S'agissant de la formation des enseignants, ceux-ci, lorsqu'ils se trouvent face à une classe, se retrouvent la plupart du temps démunis. C'est pourquoi le tronc commun de leur formation devrait être modifié par l'inclusion de nouvelles thématiques comme la laïcité ou encore l'égalité entre filles et garçons et ce, quel que soit le niveau des élèves auxquels ces enseignants s'adressent. Je respecte bien évidemment la liberté pédagogique des enseignants, mais il faut introduire de nouvelles normes et régulations afin que l'école parvienne à se libérer des déterminismes scolaires qui viennent conforter les déterminismes sociaux.
Les zones d'éducation prioritaires devraient, elles aussi, évoluer du fait de l'introduction d'un nouvel indicateur social à l'aune duquel 104 nouveaux réseaux d'éducation prioritaire devraient être identifiés. Cet indicateur repose sur quatre variables, à savoir le nombre d'élèves cumulant un retard en matière d'apprentissage, le nombre de boursiers, la proportion d'entre eux issus de milieux défavorisés et leur localisation dans des zones urbaines sensibles ou des zones rurales isolées. La mise en oeuvre de cette nouvelle carte de France de l'éducation prioritaire ne devrait pas, pour autant, s'avérer trop brutale puisqu'un dispositif d'accompagnement des territoires qui ne seront plus reconnus comme prioritaires dans cette nouvelle cartographie, alors qu'ils l'étaient précédemment, devrait être assuré pendant trois ans.

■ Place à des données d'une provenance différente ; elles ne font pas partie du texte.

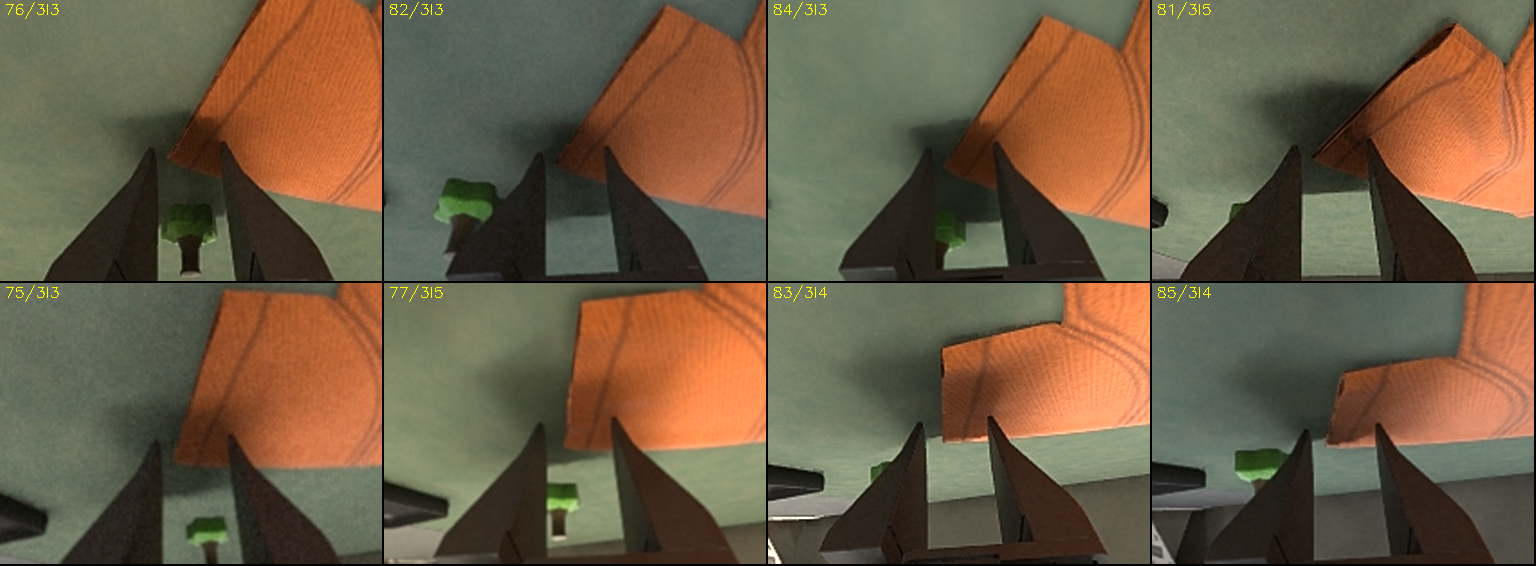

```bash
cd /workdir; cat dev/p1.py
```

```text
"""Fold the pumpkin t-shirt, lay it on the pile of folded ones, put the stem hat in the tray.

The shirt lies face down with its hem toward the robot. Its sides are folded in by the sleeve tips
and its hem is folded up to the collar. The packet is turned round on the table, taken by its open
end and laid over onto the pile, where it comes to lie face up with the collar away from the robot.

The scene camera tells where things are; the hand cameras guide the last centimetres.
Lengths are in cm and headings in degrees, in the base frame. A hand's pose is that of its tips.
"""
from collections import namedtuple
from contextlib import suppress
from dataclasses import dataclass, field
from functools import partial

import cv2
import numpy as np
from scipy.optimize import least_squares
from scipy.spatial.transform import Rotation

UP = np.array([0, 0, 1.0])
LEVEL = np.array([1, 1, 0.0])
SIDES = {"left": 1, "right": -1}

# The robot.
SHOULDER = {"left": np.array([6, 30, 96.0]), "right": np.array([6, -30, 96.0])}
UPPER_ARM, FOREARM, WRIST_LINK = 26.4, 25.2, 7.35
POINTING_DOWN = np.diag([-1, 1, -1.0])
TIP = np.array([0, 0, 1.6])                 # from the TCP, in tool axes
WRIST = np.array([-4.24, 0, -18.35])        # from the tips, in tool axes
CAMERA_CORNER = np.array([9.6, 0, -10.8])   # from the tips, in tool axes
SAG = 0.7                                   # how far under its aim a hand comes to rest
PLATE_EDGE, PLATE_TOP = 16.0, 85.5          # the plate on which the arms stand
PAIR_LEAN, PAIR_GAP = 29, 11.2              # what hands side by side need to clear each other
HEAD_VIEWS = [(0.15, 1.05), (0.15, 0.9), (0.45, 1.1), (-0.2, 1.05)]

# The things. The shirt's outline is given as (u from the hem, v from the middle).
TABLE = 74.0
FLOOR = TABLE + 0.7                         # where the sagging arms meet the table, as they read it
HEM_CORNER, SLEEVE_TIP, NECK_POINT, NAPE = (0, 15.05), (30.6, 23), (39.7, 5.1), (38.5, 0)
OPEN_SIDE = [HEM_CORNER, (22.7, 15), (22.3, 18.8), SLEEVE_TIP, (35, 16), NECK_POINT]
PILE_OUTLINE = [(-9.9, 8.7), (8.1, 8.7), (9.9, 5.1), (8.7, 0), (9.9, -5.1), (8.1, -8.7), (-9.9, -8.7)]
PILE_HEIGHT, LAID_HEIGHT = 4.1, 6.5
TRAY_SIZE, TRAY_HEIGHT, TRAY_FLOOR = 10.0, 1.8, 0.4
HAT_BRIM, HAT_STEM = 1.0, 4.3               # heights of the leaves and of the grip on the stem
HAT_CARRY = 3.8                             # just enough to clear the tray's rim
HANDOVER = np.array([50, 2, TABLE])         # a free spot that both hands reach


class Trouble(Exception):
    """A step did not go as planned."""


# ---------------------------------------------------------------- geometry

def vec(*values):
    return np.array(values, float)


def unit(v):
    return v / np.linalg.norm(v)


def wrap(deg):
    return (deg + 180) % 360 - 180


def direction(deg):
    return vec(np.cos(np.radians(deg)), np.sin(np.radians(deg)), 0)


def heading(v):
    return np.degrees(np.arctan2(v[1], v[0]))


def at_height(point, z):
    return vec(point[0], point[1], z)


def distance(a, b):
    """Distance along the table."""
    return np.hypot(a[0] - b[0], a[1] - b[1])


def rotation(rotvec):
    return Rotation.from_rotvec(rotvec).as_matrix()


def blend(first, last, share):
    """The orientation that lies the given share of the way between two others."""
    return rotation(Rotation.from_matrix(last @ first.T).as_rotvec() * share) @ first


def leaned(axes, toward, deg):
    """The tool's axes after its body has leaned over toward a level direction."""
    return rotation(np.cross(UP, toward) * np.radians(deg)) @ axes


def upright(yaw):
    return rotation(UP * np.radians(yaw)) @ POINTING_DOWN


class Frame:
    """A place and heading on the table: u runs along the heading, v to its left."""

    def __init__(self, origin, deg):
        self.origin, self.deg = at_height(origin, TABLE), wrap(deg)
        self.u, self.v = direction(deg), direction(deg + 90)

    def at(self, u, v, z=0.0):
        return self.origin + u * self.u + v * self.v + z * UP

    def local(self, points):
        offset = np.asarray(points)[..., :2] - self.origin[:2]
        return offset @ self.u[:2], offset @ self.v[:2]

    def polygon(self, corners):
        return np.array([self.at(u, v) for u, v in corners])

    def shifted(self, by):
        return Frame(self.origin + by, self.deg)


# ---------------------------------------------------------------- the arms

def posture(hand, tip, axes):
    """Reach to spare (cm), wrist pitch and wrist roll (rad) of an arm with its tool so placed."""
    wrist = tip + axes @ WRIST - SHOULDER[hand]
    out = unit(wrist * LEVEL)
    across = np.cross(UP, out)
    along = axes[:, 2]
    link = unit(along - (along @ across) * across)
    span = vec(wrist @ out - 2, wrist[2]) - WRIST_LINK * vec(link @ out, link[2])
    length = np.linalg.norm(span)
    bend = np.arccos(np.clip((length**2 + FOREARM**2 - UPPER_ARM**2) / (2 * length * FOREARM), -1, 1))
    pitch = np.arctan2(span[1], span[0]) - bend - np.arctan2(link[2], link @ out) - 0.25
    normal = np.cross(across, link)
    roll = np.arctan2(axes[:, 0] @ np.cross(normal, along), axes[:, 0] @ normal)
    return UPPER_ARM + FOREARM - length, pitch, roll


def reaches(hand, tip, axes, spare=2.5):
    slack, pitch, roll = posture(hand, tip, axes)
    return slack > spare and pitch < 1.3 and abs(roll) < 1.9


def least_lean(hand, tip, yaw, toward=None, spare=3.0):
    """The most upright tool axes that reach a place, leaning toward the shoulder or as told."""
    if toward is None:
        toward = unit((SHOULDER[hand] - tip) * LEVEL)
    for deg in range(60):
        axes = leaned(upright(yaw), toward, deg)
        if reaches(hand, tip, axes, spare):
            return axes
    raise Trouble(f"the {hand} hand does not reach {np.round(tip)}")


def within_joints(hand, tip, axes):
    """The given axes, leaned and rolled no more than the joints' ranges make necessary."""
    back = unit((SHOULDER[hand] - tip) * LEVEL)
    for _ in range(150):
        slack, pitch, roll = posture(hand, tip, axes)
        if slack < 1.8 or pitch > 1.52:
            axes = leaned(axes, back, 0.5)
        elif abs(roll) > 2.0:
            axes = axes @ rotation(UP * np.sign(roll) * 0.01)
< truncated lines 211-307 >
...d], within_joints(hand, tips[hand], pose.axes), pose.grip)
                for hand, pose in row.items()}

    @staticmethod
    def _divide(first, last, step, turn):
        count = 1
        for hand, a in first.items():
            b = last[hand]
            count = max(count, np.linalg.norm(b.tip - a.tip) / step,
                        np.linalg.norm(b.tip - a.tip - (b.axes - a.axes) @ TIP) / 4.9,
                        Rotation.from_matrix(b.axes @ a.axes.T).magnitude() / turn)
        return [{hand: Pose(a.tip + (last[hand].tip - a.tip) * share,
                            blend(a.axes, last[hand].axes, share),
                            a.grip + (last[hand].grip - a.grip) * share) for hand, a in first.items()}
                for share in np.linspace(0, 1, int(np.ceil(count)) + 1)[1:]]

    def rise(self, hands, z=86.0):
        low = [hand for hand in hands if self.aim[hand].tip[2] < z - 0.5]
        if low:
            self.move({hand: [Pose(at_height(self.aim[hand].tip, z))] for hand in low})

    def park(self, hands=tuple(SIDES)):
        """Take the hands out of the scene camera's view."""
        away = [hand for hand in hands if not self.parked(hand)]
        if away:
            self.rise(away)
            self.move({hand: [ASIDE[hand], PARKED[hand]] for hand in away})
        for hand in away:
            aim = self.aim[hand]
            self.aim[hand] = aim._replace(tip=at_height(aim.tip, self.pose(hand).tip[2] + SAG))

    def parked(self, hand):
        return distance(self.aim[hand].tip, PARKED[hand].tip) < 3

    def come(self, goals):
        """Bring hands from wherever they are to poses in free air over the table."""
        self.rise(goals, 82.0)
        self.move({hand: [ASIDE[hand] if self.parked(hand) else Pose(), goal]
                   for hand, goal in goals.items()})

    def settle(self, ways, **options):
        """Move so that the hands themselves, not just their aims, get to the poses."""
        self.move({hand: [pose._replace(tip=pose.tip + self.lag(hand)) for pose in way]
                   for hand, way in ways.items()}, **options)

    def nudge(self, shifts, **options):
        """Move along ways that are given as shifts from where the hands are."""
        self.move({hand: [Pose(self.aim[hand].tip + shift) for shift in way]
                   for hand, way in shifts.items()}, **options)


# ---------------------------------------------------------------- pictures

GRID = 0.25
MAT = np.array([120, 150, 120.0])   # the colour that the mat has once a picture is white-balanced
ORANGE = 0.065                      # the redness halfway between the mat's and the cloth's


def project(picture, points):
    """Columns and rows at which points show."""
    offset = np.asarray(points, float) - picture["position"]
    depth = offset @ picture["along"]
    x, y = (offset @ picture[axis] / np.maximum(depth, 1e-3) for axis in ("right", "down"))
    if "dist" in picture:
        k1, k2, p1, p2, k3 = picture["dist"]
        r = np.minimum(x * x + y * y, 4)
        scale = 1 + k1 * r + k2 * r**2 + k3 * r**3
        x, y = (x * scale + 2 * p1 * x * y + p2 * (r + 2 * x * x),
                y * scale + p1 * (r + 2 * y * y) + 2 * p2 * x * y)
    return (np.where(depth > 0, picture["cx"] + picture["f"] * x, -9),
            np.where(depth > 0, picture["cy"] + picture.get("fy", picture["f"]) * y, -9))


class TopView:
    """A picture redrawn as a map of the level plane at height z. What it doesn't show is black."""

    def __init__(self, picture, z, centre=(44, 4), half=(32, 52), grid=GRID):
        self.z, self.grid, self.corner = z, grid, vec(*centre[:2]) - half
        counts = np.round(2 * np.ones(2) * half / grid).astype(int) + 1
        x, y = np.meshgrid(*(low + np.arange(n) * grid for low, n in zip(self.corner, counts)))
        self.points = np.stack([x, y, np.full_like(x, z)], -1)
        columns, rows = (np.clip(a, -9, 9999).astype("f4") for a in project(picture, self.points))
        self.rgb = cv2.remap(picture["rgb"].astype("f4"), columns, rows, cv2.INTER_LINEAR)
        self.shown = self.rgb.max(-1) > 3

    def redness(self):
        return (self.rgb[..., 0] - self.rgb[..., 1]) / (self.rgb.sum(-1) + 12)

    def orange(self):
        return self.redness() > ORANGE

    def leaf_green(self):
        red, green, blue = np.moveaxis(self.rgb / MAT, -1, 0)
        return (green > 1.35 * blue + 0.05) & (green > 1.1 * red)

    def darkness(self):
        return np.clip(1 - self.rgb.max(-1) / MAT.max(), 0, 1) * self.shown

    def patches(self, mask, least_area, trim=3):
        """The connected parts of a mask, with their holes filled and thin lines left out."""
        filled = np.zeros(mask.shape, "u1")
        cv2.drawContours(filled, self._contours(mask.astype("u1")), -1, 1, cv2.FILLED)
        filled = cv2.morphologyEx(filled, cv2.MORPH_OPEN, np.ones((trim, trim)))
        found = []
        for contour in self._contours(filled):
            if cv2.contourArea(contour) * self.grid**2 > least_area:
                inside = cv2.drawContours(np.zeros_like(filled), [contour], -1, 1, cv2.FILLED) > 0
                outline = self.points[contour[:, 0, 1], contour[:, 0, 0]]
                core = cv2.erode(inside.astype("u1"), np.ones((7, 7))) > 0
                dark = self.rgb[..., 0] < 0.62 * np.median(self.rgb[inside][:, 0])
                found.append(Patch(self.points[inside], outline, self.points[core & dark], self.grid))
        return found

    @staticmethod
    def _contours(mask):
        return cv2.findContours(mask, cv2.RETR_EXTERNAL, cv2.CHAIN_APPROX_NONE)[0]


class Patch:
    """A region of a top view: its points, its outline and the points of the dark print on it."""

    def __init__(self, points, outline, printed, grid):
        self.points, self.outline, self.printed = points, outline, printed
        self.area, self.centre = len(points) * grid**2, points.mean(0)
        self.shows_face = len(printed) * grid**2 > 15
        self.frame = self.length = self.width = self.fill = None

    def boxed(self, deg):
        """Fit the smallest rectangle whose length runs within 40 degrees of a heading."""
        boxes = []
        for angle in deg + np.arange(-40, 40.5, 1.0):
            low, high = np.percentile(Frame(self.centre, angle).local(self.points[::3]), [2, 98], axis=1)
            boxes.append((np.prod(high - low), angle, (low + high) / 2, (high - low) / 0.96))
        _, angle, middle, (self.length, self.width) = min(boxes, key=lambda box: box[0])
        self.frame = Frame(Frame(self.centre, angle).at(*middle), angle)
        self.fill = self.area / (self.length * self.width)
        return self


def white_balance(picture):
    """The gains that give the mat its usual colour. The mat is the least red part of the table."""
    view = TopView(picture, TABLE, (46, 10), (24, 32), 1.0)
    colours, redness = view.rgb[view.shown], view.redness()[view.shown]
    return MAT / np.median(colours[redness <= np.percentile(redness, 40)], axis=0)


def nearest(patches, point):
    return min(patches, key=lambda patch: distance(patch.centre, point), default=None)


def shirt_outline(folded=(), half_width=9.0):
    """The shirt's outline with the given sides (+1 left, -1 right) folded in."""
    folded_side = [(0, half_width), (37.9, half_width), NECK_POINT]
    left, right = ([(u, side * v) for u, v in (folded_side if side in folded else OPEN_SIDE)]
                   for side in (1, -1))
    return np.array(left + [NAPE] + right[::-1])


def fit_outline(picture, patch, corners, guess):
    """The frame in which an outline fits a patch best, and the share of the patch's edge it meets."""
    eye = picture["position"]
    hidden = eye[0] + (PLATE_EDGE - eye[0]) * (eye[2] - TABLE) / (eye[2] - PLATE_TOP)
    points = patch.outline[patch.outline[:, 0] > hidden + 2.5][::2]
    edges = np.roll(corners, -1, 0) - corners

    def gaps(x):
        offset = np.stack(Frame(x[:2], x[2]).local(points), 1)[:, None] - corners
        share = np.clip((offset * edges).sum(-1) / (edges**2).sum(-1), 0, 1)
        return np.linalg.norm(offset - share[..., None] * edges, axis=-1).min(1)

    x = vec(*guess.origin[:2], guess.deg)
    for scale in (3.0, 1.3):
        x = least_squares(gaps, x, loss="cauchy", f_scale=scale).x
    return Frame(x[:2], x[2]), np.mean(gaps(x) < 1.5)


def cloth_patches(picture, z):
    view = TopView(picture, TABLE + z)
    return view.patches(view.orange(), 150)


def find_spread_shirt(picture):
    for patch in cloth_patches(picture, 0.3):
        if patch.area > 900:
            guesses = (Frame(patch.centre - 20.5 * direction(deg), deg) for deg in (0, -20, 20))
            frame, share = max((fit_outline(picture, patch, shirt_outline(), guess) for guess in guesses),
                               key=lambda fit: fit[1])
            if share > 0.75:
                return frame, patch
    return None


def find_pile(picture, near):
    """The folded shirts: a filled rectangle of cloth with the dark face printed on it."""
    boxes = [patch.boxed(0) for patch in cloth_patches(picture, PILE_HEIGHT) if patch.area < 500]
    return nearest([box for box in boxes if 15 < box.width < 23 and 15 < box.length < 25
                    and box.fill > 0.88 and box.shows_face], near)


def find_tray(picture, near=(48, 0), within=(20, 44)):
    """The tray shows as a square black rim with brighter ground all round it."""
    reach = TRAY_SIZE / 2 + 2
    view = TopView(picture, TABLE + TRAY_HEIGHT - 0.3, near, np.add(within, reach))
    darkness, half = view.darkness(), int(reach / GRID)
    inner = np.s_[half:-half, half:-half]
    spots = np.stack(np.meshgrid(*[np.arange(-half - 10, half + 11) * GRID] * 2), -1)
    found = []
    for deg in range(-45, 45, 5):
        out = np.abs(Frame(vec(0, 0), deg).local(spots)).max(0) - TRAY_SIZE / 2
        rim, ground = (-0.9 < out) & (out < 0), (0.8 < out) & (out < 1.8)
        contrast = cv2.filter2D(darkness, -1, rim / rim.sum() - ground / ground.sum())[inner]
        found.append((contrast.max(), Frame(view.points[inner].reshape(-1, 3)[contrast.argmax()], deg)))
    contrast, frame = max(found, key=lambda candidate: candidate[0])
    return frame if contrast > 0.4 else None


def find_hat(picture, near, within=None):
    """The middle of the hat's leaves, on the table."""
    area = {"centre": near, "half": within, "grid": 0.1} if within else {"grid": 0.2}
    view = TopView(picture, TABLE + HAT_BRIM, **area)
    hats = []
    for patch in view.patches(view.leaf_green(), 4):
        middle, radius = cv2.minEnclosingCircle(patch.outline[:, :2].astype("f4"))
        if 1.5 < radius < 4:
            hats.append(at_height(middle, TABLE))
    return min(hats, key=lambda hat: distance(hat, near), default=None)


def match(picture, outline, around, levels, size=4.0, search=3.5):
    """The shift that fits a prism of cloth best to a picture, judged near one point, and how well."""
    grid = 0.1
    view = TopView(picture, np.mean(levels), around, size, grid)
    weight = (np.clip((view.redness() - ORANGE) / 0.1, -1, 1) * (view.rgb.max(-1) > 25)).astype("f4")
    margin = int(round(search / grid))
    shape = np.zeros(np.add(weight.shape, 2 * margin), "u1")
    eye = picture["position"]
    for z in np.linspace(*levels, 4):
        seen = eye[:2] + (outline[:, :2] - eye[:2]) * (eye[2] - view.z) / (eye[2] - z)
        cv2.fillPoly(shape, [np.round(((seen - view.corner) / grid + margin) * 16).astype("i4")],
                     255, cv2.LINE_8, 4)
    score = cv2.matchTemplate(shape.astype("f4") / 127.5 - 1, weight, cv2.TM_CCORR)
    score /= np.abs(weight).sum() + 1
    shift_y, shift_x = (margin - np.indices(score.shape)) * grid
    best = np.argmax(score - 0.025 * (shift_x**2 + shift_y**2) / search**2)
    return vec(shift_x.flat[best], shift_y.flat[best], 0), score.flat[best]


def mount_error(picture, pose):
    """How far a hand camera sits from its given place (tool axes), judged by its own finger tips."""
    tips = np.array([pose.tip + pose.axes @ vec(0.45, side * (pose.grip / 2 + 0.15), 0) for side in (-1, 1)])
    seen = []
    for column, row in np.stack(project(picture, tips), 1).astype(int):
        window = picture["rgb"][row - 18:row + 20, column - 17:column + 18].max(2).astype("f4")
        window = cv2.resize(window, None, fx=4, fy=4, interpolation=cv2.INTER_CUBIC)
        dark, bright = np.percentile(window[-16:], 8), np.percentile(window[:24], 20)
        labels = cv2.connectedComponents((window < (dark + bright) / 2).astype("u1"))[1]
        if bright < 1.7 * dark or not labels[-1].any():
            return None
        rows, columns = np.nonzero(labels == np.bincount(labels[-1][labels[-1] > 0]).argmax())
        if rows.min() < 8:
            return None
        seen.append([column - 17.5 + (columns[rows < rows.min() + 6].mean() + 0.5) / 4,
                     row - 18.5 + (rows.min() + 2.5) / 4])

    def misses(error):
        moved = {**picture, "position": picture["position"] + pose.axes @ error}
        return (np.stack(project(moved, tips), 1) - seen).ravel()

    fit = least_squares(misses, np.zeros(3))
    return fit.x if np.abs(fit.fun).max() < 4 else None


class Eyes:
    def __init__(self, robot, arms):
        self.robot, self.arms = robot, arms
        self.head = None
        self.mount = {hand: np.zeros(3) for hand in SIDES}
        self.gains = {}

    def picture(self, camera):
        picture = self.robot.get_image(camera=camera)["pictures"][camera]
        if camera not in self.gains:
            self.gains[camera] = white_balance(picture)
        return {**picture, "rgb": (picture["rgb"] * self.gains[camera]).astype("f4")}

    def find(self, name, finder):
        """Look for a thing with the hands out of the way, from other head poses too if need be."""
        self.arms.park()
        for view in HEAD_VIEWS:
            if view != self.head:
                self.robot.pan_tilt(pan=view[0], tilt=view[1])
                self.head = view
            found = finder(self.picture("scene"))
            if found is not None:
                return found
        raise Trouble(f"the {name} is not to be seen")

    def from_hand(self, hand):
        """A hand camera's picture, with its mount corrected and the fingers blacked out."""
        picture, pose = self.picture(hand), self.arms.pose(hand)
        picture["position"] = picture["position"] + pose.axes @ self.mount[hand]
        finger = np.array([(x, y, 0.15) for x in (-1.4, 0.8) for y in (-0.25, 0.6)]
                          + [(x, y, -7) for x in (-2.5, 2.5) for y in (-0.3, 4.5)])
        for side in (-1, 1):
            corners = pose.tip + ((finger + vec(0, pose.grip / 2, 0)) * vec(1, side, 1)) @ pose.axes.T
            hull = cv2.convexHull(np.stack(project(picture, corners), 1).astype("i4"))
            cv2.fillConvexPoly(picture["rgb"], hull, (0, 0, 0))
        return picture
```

Cette reconfiguration des réseaux doit aller de pair avec une stabilisation des équipes pédagogiques qui doivent être renforcées par une meilleure rémunération et une formation adaptée. Les enseignants de l'éducation prioritaire devraient également bénéficier d'allègements, à hauteur de 54 heures par an, pour travailler en équipe sur différents progrès pédagogiques. Enfin, une meilleure articulation entre l'école primaire et le collège, dans ces réseaux, devrait être assurée. La loi de refondation de l'école a ouvert la possibilité de constituer des conseils école-collège.
L'ensemble de ces mesures constitue le fondement de la politique éducative du Gouvernement, c'est-à-dire le refus de l'inertie et de l'immobilisme. Notre objectif est de s'attaquer durablement aux blocages qui conduisent trop d'enfants de la République à considérer qu'ils sont voués à l'échec.